Characteristics of older adults participating in a study of accelerometer-measured physical activity and health.
| 65-84 Years of Age | ≥85 Years of Age | Total Sample | |
|---|---|---|---|
| Number of participants | 121 | 94 | 215 |
| Age, mean (±SD) | 78.8 (4.2) | 89.3 (3.8) | 83.4 (6.6) |
| Gender (% female) | 67.8 | 74.5 | 70.7 |
| Education (%) | |||
| Less than college degree | 27.6 | 32.2 | 29.6 |
| Completed college | 32.8 | 37.8 | 35.0 |
| Graduate school | 39.7 | 30.0 | 35.4 |
| Actigraph wear days, mean (±SD) | 5.8 (1.1) | 5.5 (0.9) | 5.7 (1.02) |
| Physical Activity, mean (±SD) | |||
| Low-Light (minutes/day) | 210.6 (57.8) | 192.3 (61.7) | 202.6 (60.1) |
| High-Light (minutes/day) | 24.3 (13.0) | 15.8 (14.1) | 20.6 (14.1) |
| Moderate/Vigorous (minutes/day) | 14.8 (17.0) | 5.3 (9.3) | 10.6 (14.9) |
| Cognition Tests, median (IQR) | |||
| Trails A time (seconds to complete) | 47.7 (19.0) | 53.8 (30.4) | 47.8 (24.0) |
| Trails B time (seconds to complete) | 103.0 (67.3) | 160.0 (131.9) | 121.0 (201.4) |
| Trails B-A (seconds to complete) | 58.13 (60.75) | 90.33 (113.78) | 71.87 (88.29) |
Correlations between adjacent PA intensity categories were higher than non-adjacent categories.
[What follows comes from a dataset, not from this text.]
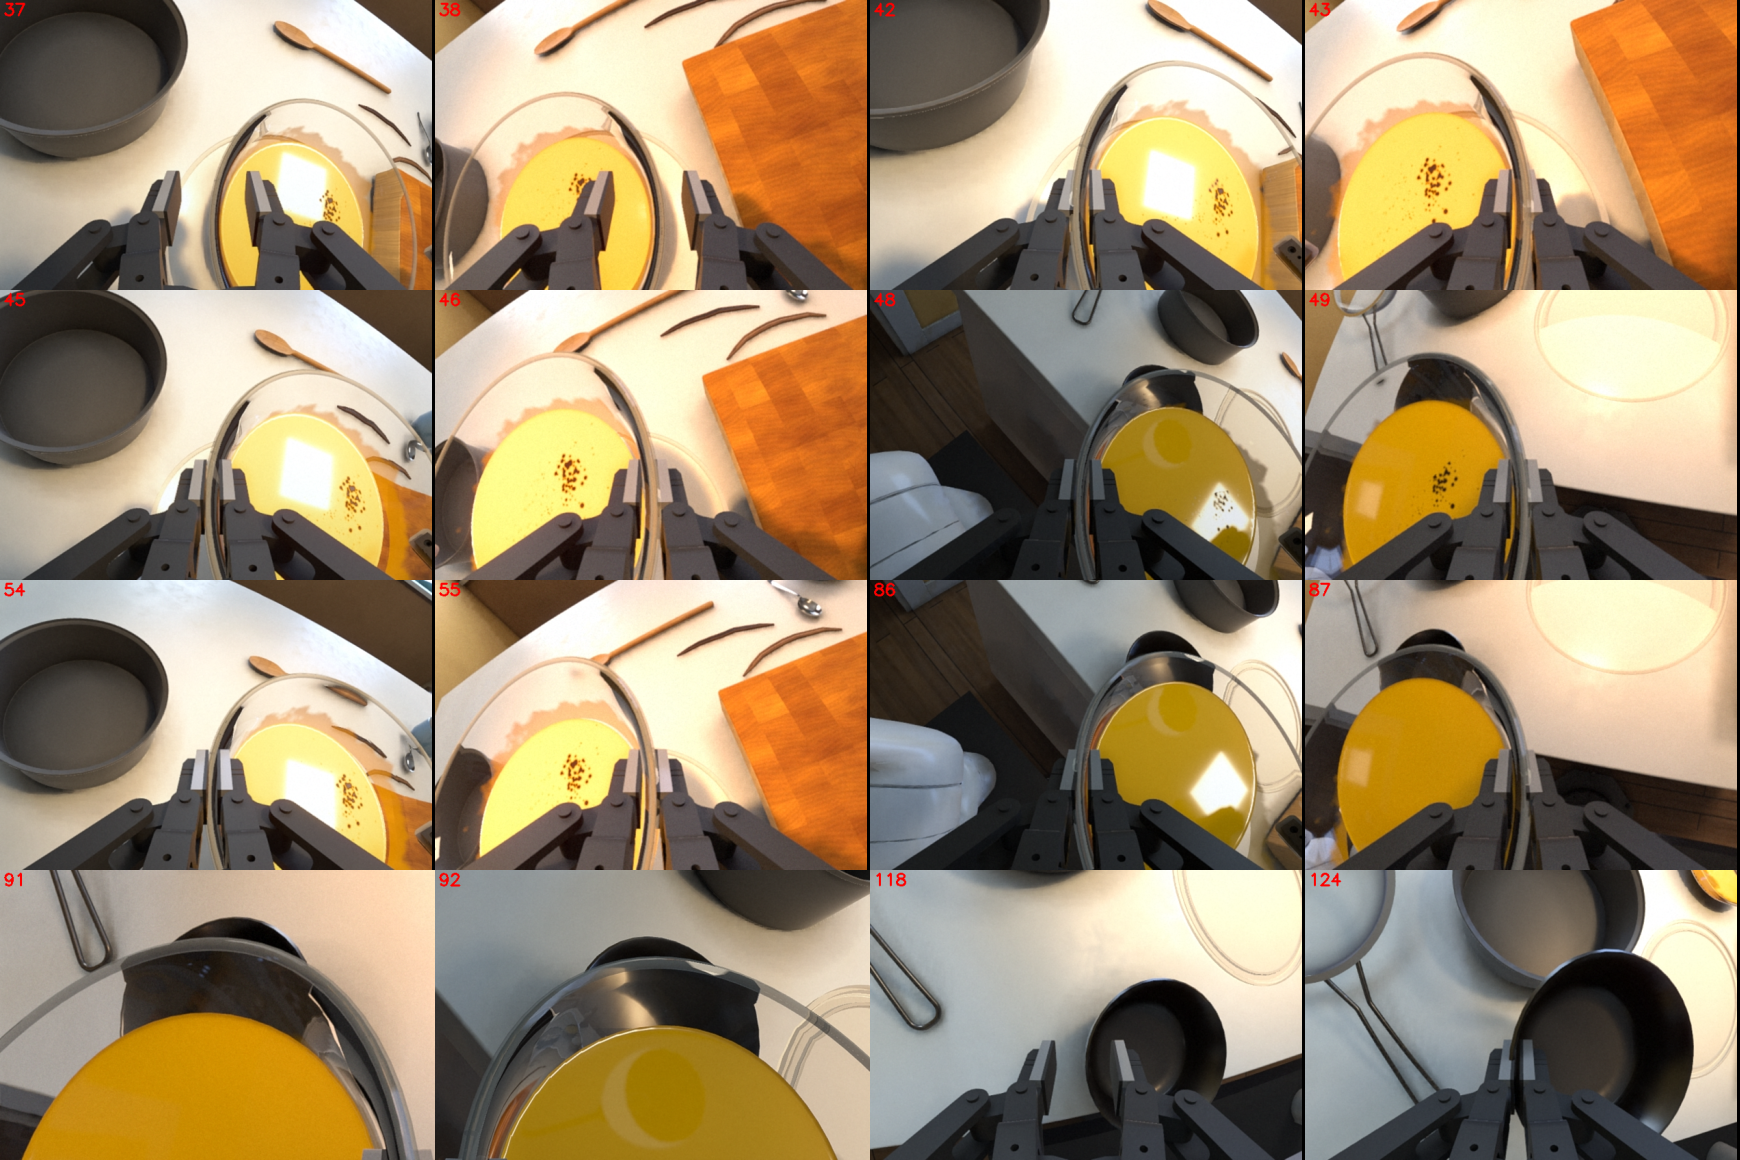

The strongest association was between HLPA and MVPA (r = 0.6), whereas the weakest correlation was between LLPA and MVPA (r = 0.18). Minutes per day spent in any category of PA were negatively correlated with time to complete the TMTs, although only PA's of High-Light intensity or greater were statistically significant.
Table 2 presents models of the association of PA with cognition. Due to the logarithmic transformations, the model results were exponentiated and the parameters shown in Table 2 are interpreted as the percentage decrease in seconds required to complete the cognitions tests per 30 minutes/day of PA.
Table 2.
Regression models of the association between physical activity and seconds required to complete the trails cognition tests in a sample of older adults.
| Categories of Accelerometer-Assessed Physical Activity (30 Minutes per Day) |
|||
|---|---|---|---|
| Low-Light (N=215) | High-Light (N=215) | Moderate/Vigorous (N=215) | |
| Modela | β (95% CI) | β (95% CI) | β (95% CI) |
| Trails A (Visuoperceptual abilities) | |||
| Adjusted for age, gender, education | 0.98 (0.95-1.00) | 0.89 (0.80-0.99) | 0.93 (0.83-1.03) |
| Adjusted for age, gender, education & other categories of physical activity | 0.98 (0.96-1.01) | 0.94 (0.81-1.08) | 0.97 (0.86-1.09) |
| Trails B (Working memory & task switching abilities) | |||
| Adjusted for age, gender, education | 0.98 (0.95-1.01) | 0.91 (0.80-1.05) | 0.86 (0.75-0.98) |
| Adjusted for age, gender, education & other categories of physical activity | 0.99 (0.95-1.02) | 1.03 (0.86-1.23) | 0.85 (0.73-1.00) |
| Trails B-A (Executive control processes) | |||
| Adjusted for age, gender, education | 0.98 (0.94-1.03) | 0.91 (0.74-1.11) | 0.81 (0.66-0.97) |
| Adjusted for age, gender, education & other categories of physical activity | 0.99 (0.94-1.04) | 1.06 (0.82-1.38) | 0.85 (0.63-0.99) |
Trails cognition tests were log-transformed prior to analyses. The backtransformed parameters (β) shown above are interpreted as percent of mean times (seconds) required to complete the cognition test associated with 30 minutes per day of physical activity.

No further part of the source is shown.